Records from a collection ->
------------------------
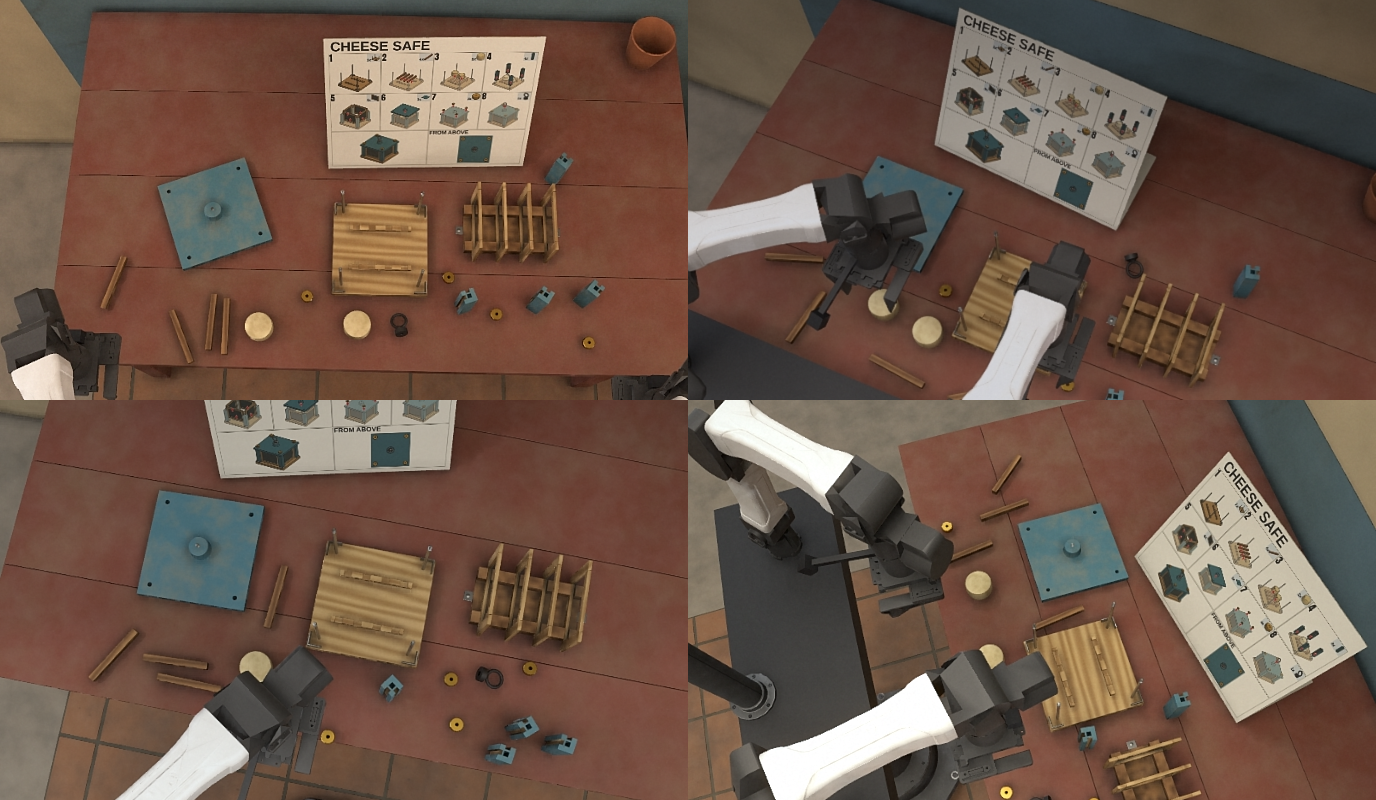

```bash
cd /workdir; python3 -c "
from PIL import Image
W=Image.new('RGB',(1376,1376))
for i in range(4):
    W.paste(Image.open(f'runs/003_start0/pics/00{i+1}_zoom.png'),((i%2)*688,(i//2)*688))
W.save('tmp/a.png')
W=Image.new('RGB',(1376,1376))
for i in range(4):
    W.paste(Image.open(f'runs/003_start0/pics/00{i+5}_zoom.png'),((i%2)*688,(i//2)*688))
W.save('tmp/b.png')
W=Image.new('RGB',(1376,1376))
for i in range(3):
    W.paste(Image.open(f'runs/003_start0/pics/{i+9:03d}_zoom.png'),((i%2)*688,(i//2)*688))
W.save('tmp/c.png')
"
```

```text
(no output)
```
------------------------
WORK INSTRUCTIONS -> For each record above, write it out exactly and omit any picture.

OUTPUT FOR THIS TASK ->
```bash
cd /workdir; python3 -c "
from PIL import Image
W=Image.new('RGB',(1376,1376))
for i in range(4):
    W.paste(Image.open(f'runs/003_start0/pics/00{i+1}_zoom.png'),((i%2)*688,(i//2)*688))
W.save('tmp/a.png')
W=Image.new('RGB',(1376,1376))
for i in range(4):
    W.paste(Image.open(f'runs/003_start0/pics/00{i+5}_zoom.png'),((i%2)*688,(i//2)*688))
W.save('tmp/b.png')
W=Image.new('RGB',(1376,1376))
for i in range(3):
    W.paste(Image.open(f'runs/003_start0/pics/{i+9:03d}_zoom.png'),((i%2)*688,(i//2)*688))
W.save('tmp/c.png')
"
```

```text
(no output)
```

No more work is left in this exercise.